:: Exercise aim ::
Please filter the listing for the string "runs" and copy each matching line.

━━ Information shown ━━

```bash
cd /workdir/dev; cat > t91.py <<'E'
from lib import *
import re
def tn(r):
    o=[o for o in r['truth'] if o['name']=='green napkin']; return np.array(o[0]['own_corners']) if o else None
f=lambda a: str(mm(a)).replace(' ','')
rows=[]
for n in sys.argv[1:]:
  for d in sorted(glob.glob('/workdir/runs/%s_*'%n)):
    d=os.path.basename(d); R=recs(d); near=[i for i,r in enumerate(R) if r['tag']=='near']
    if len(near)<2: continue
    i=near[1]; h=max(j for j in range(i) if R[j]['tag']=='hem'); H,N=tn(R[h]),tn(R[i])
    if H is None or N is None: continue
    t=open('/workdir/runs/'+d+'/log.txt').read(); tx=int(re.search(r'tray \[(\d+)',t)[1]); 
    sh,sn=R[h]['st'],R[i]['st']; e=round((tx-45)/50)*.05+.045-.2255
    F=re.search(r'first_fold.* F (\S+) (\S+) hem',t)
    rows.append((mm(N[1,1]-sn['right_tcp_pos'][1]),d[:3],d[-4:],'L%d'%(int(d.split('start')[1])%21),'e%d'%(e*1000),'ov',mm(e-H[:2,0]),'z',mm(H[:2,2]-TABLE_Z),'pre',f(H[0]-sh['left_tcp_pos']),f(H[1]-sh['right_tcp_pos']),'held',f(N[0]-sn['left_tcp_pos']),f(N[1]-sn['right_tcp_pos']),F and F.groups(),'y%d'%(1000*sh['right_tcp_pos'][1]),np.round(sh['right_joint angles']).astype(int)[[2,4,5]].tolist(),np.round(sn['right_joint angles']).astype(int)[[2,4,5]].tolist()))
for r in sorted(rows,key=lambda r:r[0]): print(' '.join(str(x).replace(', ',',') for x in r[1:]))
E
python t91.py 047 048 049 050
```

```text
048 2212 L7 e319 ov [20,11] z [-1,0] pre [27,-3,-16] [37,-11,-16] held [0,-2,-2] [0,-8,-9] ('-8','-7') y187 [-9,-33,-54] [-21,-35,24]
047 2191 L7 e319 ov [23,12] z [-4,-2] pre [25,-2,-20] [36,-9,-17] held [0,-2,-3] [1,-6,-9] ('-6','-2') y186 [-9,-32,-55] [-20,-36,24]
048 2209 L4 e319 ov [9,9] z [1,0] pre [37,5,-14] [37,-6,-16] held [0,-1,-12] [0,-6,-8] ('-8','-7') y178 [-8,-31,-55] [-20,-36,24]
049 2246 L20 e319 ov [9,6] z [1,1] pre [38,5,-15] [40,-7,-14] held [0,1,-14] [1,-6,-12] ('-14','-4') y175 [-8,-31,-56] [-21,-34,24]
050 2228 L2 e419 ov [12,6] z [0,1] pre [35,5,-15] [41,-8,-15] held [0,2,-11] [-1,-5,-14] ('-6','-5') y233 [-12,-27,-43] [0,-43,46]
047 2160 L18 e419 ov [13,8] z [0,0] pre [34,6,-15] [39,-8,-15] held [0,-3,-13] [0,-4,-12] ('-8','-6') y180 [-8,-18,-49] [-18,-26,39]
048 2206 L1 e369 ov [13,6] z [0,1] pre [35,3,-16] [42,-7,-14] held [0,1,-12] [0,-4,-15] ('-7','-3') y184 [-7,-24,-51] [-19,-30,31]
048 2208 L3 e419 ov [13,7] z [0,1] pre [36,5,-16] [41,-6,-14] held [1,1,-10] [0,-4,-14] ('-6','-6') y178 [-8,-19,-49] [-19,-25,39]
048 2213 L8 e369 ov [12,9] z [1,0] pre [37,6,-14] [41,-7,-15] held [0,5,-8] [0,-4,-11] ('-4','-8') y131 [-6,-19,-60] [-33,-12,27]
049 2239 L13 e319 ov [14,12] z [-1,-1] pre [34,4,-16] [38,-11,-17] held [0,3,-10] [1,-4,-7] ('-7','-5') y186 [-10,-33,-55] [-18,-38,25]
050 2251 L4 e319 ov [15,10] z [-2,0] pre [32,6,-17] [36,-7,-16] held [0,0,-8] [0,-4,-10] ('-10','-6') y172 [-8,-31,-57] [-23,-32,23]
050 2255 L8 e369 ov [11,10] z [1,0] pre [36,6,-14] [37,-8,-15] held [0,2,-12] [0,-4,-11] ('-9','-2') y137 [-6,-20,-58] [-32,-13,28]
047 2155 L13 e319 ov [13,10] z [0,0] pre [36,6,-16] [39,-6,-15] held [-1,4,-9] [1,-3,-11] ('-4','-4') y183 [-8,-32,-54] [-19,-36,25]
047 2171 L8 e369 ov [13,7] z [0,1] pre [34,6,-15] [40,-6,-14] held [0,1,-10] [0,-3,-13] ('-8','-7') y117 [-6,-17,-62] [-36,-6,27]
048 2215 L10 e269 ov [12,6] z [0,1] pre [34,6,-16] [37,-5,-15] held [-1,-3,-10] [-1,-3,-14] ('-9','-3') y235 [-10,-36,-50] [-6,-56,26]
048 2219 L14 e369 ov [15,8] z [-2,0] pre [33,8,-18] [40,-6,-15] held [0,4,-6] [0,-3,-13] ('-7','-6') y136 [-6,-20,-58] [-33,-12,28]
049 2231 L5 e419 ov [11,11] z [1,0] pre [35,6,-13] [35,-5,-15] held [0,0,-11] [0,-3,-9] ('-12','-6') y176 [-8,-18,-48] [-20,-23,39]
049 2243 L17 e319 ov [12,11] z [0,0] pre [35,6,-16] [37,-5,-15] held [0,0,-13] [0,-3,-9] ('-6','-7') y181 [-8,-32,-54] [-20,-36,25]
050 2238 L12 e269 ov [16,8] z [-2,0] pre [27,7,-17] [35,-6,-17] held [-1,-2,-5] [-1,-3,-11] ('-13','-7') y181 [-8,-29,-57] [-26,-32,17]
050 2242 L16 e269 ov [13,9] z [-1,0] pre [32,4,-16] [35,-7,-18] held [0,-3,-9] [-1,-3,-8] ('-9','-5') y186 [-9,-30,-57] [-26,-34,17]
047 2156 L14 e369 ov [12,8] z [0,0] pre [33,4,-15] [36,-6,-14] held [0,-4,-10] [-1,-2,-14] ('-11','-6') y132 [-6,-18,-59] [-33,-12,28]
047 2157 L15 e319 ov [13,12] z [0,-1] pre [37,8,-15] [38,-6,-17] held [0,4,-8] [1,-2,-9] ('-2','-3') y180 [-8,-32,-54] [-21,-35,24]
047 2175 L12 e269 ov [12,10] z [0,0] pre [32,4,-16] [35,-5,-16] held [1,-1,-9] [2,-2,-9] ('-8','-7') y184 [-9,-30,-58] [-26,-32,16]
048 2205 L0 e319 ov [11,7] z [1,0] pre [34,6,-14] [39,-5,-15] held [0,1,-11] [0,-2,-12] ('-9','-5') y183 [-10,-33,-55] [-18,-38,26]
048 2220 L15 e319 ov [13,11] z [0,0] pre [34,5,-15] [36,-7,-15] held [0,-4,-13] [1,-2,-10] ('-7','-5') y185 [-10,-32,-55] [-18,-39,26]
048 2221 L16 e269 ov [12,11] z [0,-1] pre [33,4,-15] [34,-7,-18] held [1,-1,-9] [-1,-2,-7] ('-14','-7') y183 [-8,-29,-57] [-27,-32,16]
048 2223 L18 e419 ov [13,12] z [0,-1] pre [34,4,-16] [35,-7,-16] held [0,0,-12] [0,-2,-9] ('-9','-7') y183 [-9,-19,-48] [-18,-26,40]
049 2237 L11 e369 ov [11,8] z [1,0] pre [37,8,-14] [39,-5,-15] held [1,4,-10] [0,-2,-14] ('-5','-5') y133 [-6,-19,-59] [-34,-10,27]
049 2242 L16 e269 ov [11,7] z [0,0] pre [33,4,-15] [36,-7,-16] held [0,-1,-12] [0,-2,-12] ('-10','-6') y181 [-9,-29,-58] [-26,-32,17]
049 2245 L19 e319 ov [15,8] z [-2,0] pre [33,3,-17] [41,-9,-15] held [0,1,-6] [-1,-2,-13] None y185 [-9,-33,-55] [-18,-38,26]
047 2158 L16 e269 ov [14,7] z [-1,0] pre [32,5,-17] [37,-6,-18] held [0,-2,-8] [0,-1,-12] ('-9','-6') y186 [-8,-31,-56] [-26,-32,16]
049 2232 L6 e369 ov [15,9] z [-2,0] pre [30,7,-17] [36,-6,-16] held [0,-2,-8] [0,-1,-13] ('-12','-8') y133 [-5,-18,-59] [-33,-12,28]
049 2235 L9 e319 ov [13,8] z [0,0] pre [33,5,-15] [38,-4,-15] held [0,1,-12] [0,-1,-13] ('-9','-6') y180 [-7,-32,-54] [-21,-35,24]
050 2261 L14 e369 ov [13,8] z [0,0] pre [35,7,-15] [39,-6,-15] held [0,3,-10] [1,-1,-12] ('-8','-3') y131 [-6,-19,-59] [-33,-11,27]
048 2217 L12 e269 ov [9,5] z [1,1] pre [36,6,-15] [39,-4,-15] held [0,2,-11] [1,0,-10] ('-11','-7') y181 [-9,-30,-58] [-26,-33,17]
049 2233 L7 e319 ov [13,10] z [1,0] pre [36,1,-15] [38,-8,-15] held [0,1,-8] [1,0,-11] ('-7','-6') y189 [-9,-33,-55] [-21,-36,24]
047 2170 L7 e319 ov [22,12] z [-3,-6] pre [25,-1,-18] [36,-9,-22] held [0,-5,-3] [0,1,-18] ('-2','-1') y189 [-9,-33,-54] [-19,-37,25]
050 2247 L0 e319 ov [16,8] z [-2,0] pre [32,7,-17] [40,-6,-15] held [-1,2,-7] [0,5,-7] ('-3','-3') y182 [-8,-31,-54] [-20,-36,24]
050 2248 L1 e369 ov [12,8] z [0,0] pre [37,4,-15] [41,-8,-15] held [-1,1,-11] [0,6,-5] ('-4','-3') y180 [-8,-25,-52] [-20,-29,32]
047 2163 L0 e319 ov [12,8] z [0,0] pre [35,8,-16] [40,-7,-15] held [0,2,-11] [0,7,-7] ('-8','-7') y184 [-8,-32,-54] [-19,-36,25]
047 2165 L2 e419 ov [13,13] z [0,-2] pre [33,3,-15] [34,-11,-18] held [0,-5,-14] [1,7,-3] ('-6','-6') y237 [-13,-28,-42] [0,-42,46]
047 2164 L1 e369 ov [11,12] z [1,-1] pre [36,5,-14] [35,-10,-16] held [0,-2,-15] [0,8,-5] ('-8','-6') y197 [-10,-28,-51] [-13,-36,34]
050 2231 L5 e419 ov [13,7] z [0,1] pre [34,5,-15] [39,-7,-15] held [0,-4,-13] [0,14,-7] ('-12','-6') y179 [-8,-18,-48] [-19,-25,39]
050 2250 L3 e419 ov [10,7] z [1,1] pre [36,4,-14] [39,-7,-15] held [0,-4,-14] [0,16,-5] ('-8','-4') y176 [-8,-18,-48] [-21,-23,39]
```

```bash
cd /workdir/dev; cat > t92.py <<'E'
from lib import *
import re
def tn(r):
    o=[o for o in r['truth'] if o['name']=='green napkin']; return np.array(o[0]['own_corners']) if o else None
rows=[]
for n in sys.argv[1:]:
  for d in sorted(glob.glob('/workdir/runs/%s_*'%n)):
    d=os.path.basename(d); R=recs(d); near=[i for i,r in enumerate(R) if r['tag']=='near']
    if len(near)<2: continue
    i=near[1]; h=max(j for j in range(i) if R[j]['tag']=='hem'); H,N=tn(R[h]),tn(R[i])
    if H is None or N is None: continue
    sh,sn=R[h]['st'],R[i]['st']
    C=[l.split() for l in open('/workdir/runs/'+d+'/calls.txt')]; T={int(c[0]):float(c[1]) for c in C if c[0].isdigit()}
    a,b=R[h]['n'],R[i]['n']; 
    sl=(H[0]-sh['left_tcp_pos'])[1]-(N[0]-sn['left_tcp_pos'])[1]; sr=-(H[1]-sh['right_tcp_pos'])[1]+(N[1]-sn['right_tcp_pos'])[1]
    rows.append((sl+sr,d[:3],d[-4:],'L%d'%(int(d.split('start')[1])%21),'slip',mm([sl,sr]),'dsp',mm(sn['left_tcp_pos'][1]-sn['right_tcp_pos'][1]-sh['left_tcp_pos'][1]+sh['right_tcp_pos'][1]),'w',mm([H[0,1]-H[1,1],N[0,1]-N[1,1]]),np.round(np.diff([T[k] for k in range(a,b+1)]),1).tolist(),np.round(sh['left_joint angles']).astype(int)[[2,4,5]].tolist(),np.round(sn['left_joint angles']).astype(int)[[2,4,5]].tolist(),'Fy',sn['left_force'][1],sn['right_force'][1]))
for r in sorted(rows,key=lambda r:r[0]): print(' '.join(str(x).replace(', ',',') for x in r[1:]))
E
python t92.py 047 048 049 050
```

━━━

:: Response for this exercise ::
  for d in sorted(glob.glob('/workdir/runs/%s_*'%n)):
    t=open('/workdir/runs/'+d+'/log.txt').read(); tx=int(re.search(r'tray \[(\d+)',t)[1]); 
  for d in sorted(glob.glob('/workdir/runs/%s_*'%n)):
    C=[l.split() for l in open('/workdir/runs/'+d+'/calls.txt')]; T={int(c[0]):float(c[1]) for c in C if c[0].isdigit()}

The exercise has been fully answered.